I hate being late. I hate it even more when my projects are late.
I follow the mantra from the great film Glengarry Glen Ross, starring Al Pacino no less! Instead of Always Be Closing (ABC), I follow ACD. Always Be Delivering. You can’t be late when you’re early.
It seems my opinion is by far the exception. Instead, most executives roll with “Go big or go home”. They go big, they’re late, and well, eventually they go home on gardening leave.
Don’t believe me? Well, Oxford University found that 91.5% of projects are delivered late. It seems to be totally acceptable now to deliver late. What’s scary is most people don’t care, in the beginning…
Maybe this comes from a mantra that Agile personalities pushed that dates don’t matter. They had the right in the intent, although most people fail to actually understand it. It means that arbitrary dates shouldn’t be set. We should instead deliver value as quickly as possible.
This my friends is where it goes wrong. Essentially all companies I start working with are faced with this exact challenge. Not some, ALL!
Delayed delivery is a surefire way to lose executive and board confidence. Sure, there is a honeymoon period.
It lures project leaders into a false sense of security. They tell themselves “We’re busy, but our stakeholders understand”. Here’s the thing… they don’t understand. They’re frustrated. They’re raising concerns with their peers. Confidence is eroding. Here’s the kicker.

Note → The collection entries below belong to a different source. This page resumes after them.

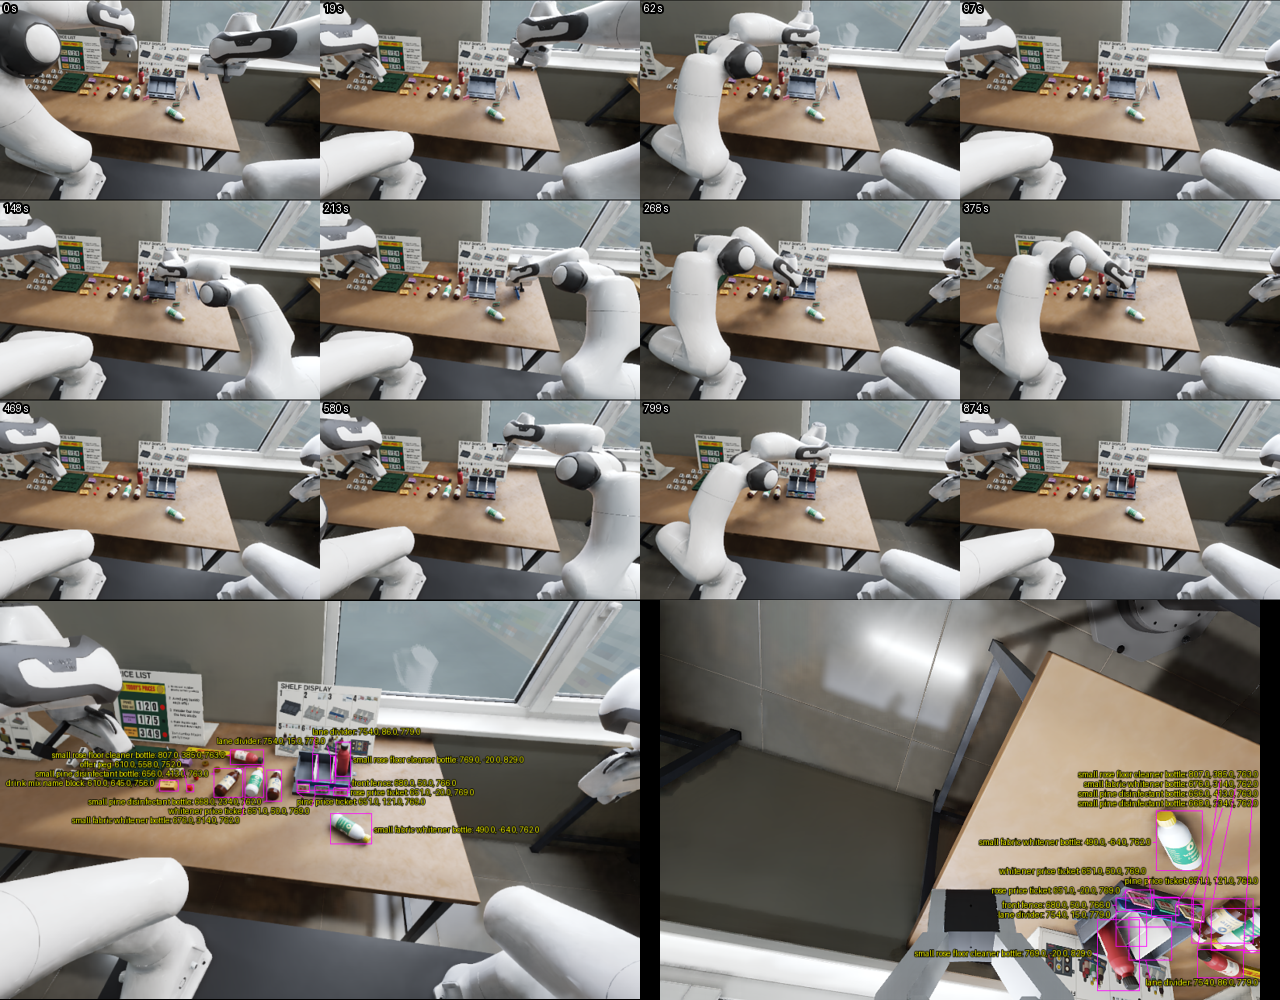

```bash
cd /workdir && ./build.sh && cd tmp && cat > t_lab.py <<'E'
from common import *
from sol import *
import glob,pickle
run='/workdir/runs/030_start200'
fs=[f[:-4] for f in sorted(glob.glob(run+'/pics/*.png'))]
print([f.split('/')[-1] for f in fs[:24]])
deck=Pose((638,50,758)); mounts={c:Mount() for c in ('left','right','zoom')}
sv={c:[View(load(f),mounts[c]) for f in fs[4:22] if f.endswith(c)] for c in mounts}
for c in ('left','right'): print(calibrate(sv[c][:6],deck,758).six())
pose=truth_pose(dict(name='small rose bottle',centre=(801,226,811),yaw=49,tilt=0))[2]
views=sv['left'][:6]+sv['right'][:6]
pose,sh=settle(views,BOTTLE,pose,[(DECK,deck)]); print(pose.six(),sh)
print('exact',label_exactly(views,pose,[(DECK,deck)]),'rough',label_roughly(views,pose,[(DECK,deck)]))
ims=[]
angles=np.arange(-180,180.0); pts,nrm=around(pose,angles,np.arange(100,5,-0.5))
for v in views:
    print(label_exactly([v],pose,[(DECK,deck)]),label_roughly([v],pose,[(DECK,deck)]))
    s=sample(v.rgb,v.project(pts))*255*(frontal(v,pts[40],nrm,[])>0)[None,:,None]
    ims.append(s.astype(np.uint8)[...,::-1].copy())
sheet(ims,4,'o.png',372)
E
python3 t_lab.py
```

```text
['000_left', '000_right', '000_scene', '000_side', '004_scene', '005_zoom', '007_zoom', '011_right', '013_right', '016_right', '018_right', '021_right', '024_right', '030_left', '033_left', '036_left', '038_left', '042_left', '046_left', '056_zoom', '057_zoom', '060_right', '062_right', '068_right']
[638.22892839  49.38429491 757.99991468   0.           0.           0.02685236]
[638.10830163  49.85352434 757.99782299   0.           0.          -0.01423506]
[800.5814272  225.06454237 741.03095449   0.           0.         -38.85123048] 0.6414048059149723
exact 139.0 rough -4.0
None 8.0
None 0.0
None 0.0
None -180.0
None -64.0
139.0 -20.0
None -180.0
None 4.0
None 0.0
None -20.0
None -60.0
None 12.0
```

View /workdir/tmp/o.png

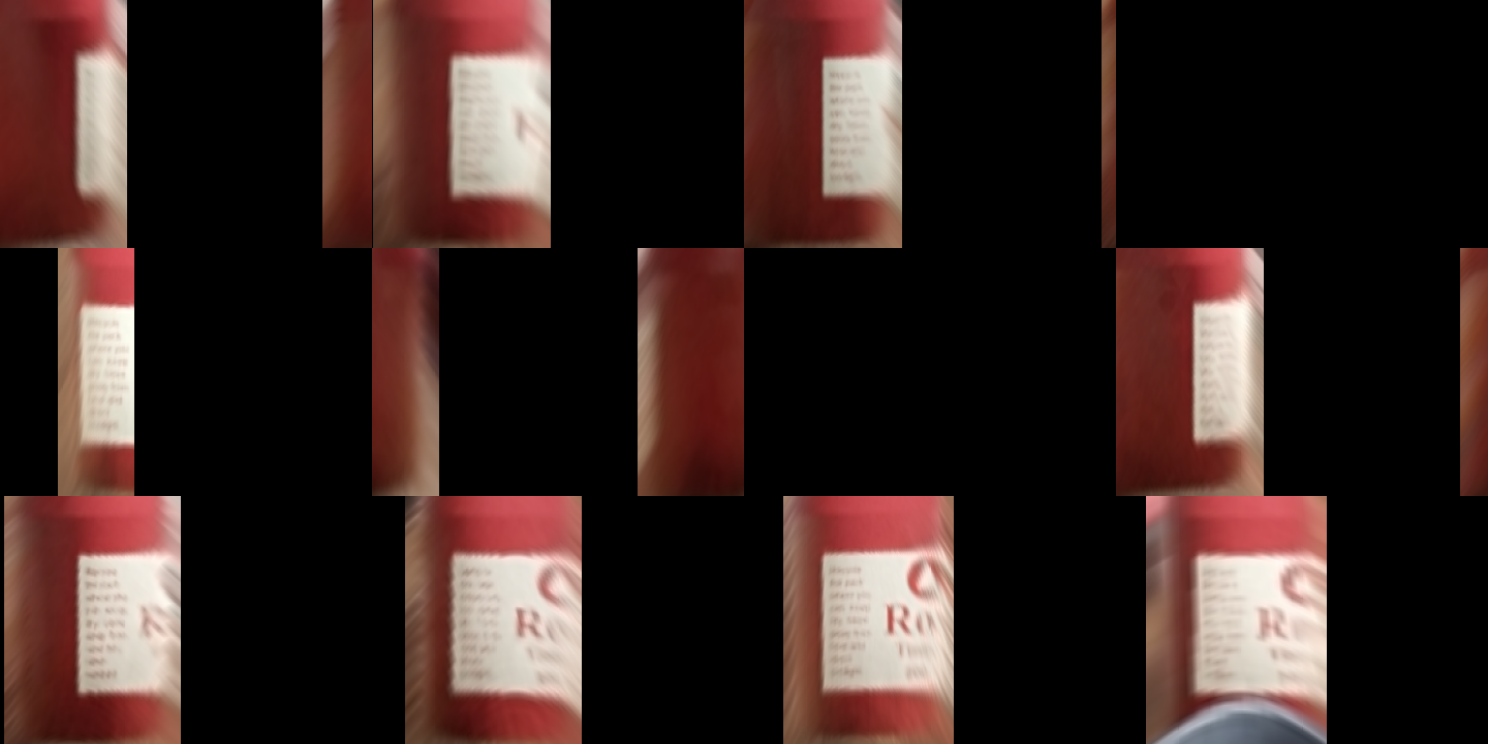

You don’t discover that confidence has been lost until it’s too late. If you’re lucky, you’re handed notice and can move onto a fresh new opportunity taking the lessons learnt with you. If you’re unlucky, you’re moved onto a new special project or non-critical operational role, left to be forgotten.
This is a major reason we get asked to help. Boards and CEOs hope a quarterly cadence with clear measurable goals will help. It’s generally the right move. However, the actual mechanism of how it helps differs from their expectation…
They think it will accelerate the project. It never does. The reality is the team is working as hard as they can. Parkinson’sLaw is partly to blame for this.
This is where the time something takes to complete expands to the time given to complete it. Couple that with delays which invariably happens on complex projects, and you’re guaranteed deliver it late.
So what’s the remedy?
Break your projects down and make them agile.
When I talk about breaking down, I’m not referring to breaking it into tasks. That’s basic project management. What I’m talking about here is slicing the project into small valuable chunks.
Traditional projects complete all of the work, then launch. This increases the risk that what we create actually fails to solve the problem. Back to the drawing board. You might think your project is the exception, but it’s not.
Looking at the statistics, it’ll probably fail. Furthermore, it’ll probably fail spectacularly. One of my favourite statistics is from a platform called Pendo. They found 80% of features in the typical cloud product features are rarely or never used.
Yes. Most features are a waste of time. This isn’t just limited to tech. It applies to all projects.
There is no way to avoid this. Here is one way to minimise the risk and cost of this failure. Create valuable slices where you are testing the project throughout the life of the project. The agile bit comes in where we adapt the plan more information comes to hand. If the work we’re doing doesn’t solve the problem, then we adapt the plan. If we get feedback from the “customer” of the project which challenges our assumptions, then we change the plan.
This has one other BIG benefit that most people miss. Even my favourite finance folk! Releasing value sooner increases the Net Present Value for the business. This article isn’t a finance class, so to put it simply, this means: More monies more faster.
This also has a compounding effect. So more monies, more faster, making more monies again. Simples.